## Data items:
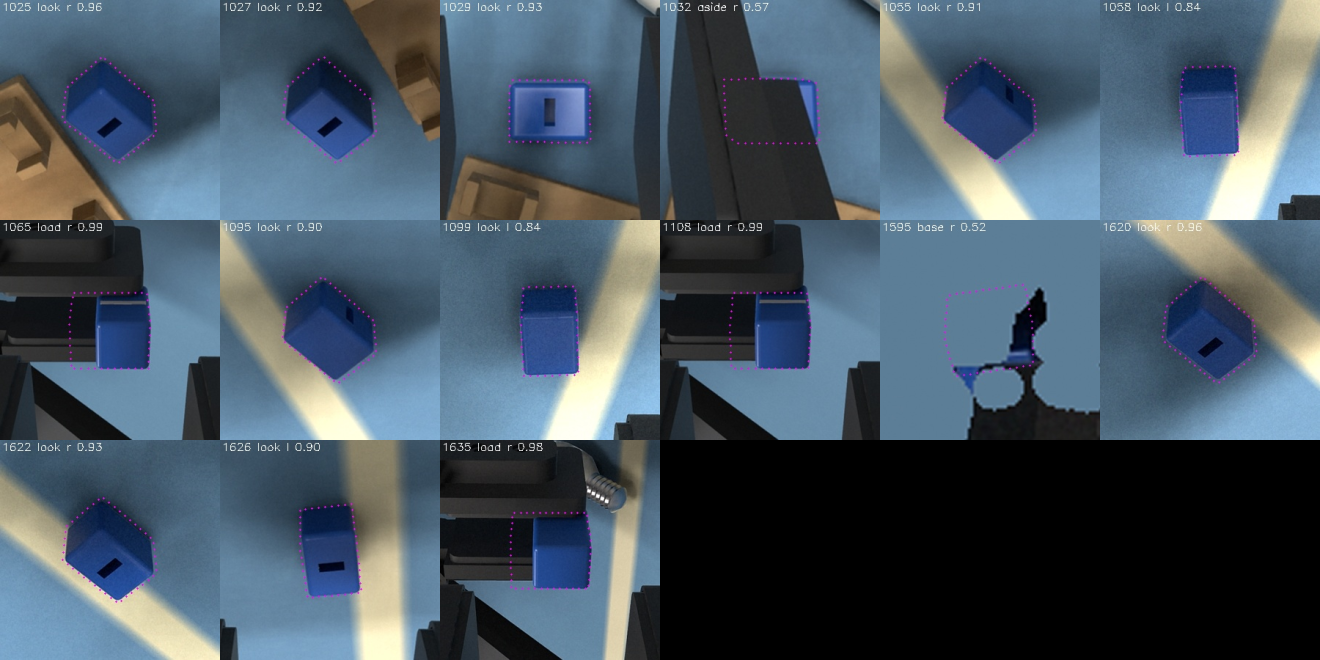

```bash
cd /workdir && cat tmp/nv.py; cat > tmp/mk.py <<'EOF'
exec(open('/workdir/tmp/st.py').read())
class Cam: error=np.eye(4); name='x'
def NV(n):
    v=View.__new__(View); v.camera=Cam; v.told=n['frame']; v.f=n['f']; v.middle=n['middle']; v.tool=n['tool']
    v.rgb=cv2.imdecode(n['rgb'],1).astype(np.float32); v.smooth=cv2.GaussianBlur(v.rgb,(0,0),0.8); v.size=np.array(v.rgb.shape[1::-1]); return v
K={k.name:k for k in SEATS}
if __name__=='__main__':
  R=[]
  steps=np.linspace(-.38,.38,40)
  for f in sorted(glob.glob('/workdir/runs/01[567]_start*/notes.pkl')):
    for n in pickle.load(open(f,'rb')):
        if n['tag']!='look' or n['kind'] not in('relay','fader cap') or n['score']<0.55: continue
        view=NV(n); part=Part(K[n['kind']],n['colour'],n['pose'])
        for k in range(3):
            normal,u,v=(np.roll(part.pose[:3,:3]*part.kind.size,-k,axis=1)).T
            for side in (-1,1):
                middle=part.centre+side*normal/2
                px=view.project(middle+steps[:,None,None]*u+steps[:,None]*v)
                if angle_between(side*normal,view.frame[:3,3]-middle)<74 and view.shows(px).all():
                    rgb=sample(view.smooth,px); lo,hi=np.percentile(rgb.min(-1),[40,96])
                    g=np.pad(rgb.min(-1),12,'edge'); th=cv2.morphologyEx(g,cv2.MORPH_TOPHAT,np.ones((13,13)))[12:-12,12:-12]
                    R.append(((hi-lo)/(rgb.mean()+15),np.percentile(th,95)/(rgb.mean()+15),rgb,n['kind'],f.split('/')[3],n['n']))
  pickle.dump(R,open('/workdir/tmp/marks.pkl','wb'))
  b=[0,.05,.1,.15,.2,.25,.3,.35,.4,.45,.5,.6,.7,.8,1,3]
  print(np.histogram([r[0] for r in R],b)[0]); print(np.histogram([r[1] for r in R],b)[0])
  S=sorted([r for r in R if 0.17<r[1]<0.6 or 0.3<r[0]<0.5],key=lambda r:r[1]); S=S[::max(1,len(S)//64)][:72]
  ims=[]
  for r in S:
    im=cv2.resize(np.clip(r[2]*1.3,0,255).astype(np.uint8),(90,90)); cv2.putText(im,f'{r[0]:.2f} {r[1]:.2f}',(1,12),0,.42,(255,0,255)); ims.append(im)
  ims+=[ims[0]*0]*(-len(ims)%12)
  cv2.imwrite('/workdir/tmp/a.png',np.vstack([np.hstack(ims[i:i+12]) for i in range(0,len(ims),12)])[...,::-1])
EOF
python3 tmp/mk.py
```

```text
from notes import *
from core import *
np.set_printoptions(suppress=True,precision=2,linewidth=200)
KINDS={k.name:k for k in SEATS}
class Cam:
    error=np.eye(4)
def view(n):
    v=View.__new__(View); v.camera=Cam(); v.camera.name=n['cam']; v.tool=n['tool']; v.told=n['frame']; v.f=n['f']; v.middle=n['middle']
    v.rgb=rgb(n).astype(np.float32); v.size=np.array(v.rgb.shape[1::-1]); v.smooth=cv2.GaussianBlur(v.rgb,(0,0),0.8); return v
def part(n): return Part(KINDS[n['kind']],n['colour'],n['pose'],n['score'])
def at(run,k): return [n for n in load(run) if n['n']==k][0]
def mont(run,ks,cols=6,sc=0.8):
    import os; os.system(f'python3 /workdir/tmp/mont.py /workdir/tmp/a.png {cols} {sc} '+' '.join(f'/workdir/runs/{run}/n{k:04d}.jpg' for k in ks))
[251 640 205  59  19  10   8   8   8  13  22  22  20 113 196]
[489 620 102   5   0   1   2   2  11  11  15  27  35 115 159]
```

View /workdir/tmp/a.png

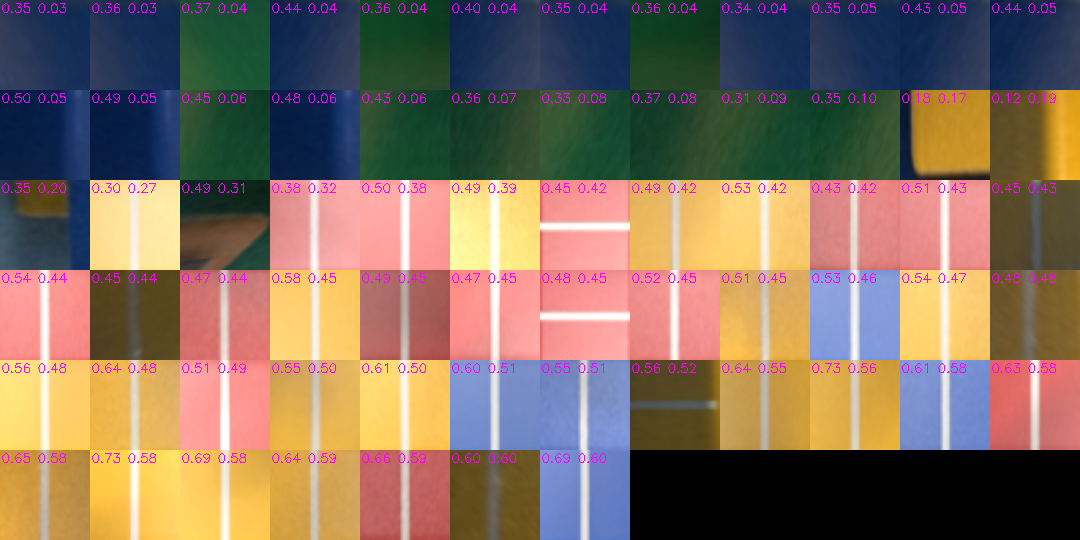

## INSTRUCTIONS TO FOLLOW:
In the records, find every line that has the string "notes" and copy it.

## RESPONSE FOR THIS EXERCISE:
  for f in sorted(glob.glob('/workdir/runs/01[567]_start*/notes.pkl')):
from notes import *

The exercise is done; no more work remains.